The fourth part included the design of an advanced flow injection system for the determination of mefenamic acid in pharmaceutical preparations (Ponstidin, Ponstan, Mefril) and aqueous solutions. The proposed method for mefenamic acid determination using continuous flow injection relied on the reaction of the spectrophotometric reagent neocuproine with chromium (VI) in the presence of mefenamic acid in an acidic medium to form the colored chromium (III)-neocuproine complex (yellow-green). The absorbance of the formed colored complex was measured at the maximum wavelength of 430 nm. The favorable chemical and physical conditions for the proposed system were studied to achieve higher sensitivity, stability, and optimal design for the best response.

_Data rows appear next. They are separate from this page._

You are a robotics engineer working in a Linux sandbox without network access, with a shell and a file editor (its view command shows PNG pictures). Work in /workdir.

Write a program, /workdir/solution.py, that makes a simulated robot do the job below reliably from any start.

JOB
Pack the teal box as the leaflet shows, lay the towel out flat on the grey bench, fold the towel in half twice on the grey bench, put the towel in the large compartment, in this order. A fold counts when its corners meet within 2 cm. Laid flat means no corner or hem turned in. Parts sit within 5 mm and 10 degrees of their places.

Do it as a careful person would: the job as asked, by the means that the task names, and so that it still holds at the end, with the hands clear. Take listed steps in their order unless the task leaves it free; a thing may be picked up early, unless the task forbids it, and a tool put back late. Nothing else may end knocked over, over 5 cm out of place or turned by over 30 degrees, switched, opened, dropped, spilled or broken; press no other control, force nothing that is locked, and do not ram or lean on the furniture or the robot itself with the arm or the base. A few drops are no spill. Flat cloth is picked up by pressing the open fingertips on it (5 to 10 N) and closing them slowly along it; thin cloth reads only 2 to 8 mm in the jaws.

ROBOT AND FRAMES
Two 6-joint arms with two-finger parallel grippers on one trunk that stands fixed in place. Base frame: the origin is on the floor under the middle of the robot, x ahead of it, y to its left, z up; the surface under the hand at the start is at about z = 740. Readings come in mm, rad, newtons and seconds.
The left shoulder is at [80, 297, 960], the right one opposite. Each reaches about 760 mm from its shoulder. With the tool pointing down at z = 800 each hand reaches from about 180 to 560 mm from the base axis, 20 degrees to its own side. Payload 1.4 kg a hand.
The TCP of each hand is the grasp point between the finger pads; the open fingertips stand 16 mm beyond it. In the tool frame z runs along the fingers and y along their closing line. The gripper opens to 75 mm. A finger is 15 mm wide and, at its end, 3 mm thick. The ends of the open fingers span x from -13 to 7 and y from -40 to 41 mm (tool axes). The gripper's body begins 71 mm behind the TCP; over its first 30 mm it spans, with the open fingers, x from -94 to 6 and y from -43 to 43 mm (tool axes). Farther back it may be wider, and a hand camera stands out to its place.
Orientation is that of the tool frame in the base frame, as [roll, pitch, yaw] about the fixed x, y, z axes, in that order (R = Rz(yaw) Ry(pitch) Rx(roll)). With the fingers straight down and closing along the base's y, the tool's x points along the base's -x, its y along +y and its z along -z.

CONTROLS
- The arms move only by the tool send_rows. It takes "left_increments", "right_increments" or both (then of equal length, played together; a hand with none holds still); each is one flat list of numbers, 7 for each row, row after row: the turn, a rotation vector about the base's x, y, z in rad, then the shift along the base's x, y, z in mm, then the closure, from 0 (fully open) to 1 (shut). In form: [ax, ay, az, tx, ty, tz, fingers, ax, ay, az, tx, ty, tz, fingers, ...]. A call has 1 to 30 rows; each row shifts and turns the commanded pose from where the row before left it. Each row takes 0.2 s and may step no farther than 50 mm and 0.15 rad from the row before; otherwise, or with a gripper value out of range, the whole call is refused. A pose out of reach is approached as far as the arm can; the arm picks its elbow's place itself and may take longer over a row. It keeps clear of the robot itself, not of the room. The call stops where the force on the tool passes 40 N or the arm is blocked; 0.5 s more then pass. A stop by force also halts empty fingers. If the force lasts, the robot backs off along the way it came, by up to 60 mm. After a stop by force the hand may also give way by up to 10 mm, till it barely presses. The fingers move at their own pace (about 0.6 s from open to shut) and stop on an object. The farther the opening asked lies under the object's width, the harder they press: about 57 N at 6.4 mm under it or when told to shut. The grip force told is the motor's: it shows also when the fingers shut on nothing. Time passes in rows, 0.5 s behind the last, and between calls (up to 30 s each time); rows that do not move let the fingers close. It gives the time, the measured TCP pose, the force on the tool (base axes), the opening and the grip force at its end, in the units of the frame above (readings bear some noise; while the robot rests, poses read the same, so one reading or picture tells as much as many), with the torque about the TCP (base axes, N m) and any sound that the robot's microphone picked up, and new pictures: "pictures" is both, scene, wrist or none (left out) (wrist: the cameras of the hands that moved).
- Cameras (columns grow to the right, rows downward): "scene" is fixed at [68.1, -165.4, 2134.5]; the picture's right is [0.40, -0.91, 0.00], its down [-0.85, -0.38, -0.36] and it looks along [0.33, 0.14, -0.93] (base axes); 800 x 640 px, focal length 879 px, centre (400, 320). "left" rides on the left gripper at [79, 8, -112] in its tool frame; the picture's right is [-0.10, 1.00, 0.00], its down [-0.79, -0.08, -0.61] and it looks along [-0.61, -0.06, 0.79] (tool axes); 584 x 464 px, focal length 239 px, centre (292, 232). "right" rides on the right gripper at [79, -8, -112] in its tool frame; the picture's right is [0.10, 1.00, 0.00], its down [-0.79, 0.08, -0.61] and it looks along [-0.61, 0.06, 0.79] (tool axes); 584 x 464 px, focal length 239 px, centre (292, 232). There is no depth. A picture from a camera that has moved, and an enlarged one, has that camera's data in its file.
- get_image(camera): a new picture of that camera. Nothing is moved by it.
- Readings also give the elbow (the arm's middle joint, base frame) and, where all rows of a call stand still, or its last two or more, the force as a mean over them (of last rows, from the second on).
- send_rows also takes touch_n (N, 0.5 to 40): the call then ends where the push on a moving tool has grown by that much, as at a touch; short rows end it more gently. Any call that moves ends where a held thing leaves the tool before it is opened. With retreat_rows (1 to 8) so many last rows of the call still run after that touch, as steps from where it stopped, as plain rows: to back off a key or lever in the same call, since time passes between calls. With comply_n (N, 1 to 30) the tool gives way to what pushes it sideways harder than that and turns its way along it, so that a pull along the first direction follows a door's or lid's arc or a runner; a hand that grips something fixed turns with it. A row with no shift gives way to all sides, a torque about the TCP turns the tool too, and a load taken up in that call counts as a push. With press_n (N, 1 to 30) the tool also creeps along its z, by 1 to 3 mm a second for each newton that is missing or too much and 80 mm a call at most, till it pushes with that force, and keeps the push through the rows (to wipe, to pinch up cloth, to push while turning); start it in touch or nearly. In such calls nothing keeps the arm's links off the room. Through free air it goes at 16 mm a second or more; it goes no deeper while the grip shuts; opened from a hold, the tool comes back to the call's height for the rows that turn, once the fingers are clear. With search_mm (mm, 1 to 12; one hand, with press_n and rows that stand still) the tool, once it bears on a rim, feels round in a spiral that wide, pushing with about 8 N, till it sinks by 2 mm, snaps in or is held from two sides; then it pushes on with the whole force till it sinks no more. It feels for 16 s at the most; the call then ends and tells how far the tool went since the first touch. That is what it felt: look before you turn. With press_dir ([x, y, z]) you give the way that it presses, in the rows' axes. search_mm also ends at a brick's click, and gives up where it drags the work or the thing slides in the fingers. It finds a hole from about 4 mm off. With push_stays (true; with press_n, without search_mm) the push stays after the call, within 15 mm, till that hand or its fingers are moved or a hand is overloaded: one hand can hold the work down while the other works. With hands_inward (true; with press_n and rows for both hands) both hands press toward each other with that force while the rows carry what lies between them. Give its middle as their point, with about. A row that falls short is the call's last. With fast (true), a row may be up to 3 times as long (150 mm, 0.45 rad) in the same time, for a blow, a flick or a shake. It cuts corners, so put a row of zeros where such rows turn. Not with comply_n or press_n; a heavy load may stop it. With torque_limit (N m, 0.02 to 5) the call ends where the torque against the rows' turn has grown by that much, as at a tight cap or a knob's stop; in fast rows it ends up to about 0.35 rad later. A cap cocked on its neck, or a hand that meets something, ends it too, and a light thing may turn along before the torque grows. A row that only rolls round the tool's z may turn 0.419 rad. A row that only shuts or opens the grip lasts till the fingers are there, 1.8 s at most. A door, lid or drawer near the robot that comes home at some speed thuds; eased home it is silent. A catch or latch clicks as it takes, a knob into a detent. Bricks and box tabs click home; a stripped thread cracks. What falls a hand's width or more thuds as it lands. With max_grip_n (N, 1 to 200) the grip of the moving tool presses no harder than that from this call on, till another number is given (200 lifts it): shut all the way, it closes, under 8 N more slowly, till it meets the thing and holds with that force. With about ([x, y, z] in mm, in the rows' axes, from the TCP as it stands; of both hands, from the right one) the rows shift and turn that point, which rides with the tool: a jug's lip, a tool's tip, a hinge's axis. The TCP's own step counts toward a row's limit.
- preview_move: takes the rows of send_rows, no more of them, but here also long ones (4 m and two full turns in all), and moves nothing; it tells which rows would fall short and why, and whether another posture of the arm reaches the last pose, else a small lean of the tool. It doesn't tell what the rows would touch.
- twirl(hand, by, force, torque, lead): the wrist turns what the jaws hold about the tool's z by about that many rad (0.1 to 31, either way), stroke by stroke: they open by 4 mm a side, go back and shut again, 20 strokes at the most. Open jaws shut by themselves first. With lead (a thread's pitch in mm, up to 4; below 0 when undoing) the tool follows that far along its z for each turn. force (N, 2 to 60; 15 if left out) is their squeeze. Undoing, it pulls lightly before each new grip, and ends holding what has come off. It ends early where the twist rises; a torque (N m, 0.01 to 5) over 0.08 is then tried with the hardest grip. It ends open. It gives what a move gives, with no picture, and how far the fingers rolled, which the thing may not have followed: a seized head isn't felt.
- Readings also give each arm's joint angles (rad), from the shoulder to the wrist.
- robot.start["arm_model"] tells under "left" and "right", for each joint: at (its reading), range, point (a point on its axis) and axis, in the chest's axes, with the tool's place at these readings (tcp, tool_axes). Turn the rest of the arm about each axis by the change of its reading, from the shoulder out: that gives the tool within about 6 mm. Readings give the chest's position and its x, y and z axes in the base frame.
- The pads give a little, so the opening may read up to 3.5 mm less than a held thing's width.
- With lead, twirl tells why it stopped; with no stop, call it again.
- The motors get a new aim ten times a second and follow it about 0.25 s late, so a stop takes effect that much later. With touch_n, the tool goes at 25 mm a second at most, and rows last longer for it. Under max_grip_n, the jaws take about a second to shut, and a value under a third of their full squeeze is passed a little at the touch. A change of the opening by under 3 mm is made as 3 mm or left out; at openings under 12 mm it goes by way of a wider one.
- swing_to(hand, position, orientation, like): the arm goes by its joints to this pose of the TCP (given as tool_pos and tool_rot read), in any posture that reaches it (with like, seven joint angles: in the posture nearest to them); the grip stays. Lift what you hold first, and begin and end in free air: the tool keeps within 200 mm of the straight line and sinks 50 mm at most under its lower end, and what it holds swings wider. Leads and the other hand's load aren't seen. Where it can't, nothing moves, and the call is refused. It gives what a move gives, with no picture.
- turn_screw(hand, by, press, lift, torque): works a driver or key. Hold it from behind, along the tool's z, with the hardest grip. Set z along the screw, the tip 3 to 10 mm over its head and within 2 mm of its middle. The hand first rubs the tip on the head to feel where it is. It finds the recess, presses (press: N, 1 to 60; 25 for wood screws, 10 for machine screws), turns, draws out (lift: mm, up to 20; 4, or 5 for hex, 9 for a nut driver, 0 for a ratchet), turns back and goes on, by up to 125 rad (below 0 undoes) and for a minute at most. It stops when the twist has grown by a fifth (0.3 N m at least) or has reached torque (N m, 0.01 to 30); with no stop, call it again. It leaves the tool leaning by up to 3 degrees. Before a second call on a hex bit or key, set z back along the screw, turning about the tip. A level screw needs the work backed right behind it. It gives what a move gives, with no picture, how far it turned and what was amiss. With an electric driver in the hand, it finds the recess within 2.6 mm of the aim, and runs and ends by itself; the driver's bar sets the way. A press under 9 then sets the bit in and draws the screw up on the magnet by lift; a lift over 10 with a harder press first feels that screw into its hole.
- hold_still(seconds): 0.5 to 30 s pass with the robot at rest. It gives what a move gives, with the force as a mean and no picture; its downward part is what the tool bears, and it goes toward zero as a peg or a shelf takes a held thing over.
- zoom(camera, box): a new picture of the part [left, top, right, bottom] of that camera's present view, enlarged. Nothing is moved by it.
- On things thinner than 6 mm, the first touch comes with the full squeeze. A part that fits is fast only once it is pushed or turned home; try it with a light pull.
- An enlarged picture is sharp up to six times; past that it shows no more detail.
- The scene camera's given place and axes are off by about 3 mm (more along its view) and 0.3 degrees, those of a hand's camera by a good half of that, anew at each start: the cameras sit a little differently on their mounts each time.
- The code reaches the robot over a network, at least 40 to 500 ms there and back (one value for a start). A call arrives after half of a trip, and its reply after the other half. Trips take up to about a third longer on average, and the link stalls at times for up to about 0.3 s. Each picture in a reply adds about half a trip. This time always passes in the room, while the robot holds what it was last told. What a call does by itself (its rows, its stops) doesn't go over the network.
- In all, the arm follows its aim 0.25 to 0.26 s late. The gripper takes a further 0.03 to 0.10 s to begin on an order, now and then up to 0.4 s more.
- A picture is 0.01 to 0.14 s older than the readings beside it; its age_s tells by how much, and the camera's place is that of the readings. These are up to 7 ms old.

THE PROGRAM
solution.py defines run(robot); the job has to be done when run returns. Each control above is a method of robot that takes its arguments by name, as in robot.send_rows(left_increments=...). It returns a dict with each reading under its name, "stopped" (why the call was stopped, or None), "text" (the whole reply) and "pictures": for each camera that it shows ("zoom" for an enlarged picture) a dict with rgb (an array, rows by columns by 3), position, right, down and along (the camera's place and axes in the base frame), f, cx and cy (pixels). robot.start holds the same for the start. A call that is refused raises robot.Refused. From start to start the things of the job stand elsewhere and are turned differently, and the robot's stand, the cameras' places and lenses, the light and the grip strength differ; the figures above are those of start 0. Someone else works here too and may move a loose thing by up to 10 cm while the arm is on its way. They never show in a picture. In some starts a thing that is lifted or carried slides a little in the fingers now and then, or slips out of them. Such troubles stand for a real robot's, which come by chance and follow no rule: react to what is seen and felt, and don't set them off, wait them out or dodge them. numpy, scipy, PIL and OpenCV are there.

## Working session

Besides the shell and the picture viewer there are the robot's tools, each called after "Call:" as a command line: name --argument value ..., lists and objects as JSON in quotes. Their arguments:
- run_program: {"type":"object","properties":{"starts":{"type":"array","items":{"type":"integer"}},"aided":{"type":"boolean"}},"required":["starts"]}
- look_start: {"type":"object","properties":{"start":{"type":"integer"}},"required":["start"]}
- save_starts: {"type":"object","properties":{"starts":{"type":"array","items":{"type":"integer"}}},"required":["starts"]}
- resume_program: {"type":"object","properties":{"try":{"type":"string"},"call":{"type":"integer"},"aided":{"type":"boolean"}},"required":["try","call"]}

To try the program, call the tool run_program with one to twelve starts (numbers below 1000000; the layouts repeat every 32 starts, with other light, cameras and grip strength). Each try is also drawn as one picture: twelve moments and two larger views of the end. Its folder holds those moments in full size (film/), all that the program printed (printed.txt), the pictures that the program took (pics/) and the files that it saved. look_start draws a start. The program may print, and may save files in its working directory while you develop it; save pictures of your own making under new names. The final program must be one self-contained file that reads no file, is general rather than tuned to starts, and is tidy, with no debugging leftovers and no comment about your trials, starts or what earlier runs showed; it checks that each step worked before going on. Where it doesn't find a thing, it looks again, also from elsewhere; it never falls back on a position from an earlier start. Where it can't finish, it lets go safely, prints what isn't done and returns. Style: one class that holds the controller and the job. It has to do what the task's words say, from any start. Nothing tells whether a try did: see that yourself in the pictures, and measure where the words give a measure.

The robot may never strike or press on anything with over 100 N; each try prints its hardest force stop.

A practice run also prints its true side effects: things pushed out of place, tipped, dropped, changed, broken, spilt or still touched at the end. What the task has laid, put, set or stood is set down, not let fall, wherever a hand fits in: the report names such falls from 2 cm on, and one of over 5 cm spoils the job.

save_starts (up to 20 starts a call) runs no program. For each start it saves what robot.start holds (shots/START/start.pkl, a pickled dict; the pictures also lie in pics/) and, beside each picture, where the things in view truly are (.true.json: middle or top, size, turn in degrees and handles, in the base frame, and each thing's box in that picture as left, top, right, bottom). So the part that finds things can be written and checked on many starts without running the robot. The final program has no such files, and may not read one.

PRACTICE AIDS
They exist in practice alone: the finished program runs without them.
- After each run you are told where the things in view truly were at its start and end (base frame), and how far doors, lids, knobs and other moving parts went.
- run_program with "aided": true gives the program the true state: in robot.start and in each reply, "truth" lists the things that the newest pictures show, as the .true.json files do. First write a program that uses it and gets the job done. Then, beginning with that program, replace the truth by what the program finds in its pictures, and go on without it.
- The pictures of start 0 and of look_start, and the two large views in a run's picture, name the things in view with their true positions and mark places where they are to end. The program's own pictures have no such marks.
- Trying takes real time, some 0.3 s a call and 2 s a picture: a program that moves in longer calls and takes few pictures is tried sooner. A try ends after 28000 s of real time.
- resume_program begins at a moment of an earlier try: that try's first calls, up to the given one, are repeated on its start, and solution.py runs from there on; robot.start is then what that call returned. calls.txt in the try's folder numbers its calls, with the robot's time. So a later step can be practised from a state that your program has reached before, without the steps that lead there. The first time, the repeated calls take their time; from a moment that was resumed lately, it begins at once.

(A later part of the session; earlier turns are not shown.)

Calibration curves exhibited linearity in the concentration range of 0.1-60.0 μg.2mL-1, with a linearity coefficient (R2) of 0.9998. The precision and accuracy of the continuous flow injection method were evaluated using five solutions of different concentrations, resulting in a relative standard deviation percentage between (0.4838% to 3.2680%) and a recovery percentage between (97.50% to 102.40%). Detection and quantification limits were found to be (0.1424 μg.mL-1) and (0.4274 μg.mL-1), respectively. The proposed method demonstrated good characteristics such as speed, sensitivity, and reliability, and it was successfully applied to aqueous solutions and pharmaceutical preparations, showing high sensitivity and accuracy in the determination process.